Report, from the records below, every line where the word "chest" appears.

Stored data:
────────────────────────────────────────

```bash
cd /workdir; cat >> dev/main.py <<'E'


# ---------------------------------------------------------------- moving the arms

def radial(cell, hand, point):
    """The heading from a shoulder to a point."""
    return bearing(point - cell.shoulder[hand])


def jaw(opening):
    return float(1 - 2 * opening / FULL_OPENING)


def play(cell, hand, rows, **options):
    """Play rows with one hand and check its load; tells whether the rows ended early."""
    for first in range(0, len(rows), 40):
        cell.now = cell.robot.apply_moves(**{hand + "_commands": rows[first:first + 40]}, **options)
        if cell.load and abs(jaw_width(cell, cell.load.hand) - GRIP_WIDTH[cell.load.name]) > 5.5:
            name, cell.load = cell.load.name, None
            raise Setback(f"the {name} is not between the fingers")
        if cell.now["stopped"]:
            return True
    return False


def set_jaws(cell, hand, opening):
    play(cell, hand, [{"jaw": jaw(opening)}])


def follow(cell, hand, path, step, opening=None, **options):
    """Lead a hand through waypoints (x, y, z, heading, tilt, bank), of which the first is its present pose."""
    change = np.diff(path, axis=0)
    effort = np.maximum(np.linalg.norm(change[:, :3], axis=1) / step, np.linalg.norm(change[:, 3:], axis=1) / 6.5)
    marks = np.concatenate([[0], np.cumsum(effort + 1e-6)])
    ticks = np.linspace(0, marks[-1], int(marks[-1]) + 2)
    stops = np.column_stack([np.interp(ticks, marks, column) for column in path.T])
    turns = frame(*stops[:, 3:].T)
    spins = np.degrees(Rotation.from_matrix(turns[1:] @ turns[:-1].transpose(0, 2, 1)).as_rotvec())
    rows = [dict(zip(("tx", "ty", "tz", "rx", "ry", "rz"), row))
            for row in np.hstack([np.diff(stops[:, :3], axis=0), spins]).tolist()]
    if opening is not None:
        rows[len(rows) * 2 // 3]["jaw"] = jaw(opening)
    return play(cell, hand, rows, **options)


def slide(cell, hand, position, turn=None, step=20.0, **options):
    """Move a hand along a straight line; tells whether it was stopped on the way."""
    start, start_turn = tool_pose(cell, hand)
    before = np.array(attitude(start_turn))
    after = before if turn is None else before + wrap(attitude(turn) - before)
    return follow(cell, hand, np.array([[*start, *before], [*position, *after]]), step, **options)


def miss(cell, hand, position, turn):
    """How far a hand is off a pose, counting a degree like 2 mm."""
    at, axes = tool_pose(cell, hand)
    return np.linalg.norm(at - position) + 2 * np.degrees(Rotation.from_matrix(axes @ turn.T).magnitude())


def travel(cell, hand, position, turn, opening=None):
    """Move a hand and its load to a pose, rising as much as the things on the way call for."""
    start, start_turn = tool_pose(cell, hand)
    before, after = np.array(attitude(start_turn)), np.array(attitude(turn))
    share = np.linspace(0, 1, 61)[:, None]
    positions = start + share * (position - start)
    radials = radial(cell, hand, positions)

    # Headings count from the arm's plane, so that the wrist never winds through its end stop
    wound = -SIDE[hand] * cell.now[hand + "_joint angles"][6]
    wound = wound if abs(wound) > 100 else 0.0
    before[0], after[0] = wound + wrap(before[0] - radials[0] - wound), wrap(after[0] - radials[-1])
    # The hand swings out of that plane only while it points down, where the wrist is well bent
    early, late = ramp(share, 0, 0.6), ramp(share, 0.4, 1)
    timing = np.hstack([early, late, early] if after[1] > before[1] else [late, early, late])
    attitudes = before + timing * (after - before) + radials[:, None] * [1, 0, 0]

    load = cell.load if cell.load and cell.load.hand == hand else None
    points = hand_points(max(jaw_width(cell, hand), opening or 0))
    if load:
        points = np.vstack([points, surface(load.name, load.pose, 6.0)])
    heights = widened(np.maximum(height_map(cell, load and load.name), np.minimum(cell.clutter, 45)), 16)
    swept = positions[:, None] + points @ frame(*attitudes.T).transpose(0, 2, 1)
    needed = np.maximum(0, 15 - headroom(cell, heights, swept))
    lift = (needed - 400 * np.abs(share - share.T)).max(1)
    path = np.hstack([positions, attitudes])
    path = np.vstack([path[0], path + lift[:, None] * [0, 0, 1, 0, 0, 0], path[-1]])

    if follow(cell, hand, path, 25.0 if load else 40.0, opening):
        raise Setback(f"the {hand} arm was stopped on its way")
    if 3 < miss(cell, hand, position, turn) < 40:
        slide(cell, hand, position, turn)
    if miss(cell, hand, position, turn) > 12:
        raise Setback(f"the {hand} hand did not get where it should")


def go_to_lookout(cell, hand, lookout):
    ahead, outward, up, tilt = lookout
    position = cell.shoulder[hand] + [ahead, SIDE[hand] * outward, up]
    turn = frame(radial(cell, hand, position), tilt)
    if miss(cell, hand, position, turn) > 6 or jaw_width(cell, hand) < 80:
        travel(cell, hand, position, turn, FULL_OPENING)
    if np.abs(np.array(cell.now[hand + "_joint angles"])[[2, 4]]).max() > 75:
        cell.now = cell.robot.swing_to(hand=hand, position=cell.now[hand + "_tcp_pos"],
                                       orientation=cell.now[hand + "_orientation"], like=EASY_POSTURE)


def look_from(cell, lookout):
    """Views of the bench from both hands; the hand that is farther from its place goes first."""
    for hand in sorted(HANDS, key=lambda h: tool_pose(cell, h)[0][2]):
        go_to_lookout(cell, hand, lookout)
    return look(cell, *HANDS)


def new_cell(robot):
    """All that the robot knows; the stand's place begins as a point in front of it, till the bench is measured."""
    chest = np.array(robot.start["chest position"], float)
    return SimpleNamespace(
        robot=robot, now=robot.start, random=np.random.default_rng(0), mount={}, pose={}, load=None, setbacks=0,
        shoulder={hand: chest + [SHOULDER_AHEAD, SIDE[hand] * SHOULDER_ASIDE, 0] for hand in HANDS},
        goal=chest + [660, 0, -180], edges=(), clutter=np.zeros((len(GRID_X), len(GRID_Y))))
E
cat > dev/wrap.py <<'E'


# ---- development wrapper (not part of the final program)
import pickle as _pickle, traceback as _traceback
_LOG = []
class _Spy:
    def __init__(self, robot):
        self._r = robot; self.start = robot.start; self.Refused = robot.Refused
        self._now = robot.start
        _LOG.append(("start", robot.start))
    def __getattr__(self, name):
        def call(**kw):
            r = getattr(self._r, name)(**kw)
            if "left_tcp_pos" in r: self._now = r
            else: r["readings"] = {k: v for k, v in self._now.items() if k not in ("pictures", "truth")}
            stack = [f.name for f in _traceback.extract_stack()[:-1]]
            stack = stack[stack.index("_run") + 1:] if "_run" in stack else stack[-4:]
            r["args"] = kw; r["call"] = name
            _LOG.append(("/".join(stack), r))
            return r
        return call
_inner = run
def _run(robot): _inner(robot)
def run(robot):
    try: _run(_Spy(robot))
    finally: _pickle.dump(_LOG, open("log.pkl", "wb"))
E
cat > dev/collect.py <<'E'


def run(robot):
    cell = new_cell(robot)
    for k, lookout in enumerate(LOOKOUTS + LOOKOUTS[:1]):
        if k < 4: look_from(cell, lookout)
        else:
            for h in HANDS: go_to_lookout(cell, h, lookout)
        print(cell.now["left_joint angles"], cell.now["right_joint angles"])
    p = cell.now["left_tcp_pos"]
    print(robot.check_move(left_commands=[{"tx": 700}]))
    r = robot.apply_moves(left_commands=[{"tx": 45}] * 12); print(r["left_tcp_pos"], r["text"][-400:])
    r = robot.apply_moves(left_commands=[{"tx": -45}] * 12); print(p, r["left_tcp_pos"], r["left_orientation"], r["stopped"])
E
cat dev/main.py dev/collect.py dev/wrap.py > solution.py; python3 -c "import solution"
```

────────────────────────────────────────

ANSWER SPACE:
    chest = np.array(robot.start["chest position"], float)
        shoulder={hand: chest + [SHOULDER_AHEAD, SIDE[hand] * SHOULDER_ASIDE, 0] for hand in HANDS},
        goal=chest + [660, 0, -180], edges=(), clutter=np.zeros((len(GRID_X), len(GRID_Y))))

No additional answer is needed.